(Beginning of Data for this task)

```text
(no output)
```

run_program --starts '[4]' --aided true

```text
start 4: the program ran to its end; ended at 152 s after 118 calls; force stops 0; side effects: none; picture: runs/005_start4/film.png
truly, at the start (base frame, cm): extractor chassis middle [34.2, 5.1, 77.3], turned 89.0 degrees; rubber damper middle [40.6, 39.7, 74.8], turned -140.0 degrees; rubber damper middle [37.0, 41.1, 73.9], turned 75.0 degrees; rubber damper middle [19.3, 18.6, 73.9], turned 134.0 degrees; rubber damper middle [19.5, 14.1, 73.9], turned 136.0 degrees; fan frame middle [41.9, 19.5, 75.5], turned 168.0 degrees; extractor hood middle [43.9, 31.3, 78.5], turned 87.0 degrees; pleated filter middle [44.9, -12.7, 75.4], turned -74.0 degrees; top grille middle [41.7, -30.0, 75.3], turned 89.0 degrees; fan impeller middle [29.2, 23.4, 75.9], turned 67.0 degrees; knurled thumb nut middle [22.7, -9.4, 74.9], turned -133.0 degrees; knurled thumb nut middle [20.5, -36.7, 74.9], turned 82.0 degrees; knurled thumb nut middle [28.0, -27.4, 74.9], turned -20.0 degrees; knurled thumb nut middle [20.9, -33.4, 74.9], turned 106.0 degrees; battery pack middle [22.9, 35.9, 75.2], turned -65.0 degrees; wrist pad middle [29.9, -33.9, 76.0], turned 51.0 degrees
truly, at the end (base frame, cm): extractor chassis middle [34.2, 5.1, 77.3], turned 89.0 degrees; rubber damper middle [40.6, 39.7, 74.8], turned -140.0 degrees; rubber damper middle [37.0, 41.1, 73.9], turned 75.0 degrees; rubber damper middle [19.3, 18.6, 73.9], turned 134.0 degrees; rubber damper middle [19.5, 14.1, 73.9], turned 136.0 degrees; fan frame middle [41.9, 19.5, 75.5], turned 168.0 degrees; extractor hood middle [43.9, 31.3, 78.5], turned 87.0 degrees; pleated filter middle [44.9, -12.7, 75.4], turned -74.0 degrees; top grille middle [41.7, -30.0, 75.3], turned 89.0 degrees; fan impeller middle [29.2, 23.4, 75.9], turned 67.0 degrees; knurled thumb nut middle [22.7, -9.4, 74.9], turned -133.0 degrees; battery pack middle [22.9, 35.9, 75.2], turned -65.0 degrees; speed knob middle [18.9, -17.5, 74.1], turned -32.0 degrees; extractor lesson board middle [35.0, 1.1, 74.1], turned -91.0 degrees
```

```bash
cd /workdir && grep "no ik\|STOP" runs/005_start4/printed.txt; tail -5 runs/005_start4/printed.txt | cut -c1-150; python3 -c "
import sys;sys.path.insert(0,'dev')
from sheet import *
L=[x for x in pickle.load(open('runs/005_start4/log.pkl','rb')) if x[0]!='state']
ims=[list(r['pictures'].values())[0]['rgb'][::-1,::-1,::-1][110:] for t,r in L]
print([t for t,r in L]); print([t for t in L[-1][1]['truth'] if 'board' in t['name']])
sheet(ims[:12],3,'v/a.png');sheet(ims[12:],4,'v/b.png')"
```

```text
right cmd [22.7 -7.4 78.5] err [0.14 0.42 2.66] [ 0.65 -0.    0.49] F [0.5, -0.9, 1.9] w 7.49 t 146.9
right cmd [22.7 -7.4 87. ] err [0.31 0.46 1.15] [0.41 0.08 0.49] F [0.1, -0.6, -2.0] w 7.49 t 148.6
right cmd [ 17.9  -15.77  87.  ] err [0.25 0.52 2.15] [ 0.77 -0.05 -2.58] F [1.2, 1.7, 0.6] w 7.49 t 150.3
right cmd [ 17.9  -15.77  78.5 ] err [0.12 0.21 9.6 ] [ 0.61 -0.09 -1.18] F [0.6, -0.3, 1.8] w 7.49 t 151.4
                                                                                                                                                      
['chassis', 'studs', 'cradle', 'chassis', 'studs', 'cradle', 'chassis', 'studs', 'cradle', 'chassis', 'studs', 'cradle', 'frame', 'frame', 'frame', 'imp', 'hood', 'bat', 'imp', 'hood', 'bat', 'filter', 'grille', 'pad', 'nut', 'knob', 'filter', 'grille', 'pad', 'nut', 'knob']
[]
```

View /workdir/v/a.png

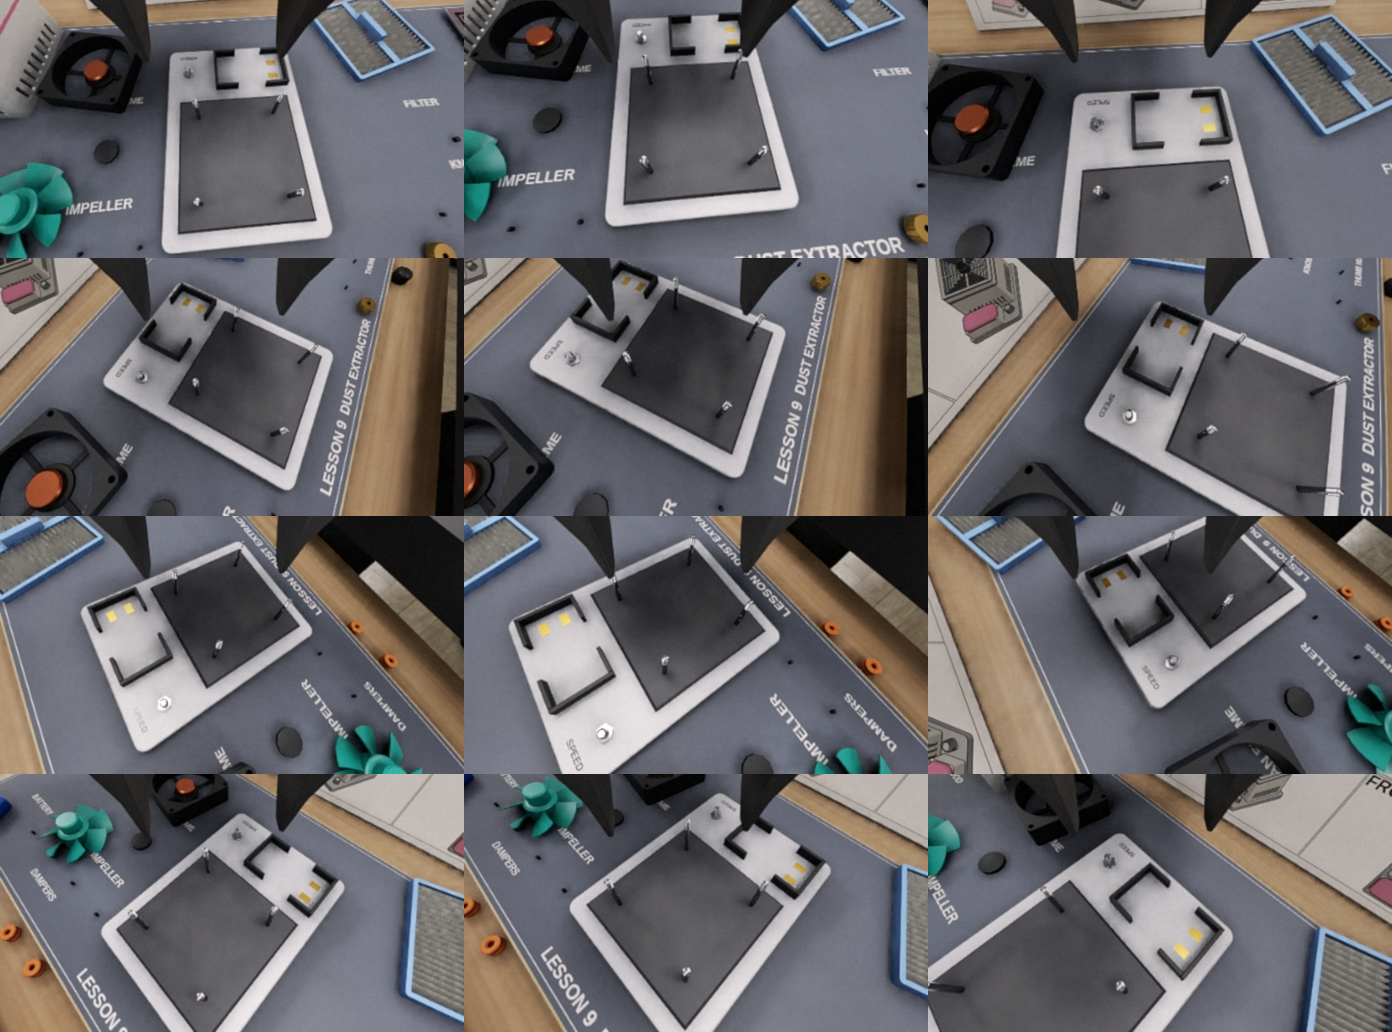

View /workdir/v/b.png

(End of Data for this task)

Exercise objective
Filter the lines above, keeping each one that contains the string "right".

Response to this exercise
right cmd [22.7 -7.4 78.5] err [0.14 0.42 2.66] [ 0.65 -0.    0.49] F [0.5, -0.9, 1.9] w 7.49 t 146.9
right cmd [22.7 -7.4 87. ] err [0.31 0.46 1.15] [0.41 0.08 0.49] F [0.1, -0.6, -2.0] w 7.49 t 148.6
right cmd [ 17.9  -15.77  87.  ] err [0.25 0.52 2.15] [ 0.77 -0.05 -2.58] F [1.2, 1.7, 0.6] w 7.49 t 150.3
right cmd [ 17.9  -15.77  78.5 ] err [0.12 0.21 9.6 ] [ 0.61 -0.09 -1.18] F [0.6, -0.3, 1.8] w 7.49 t 151.4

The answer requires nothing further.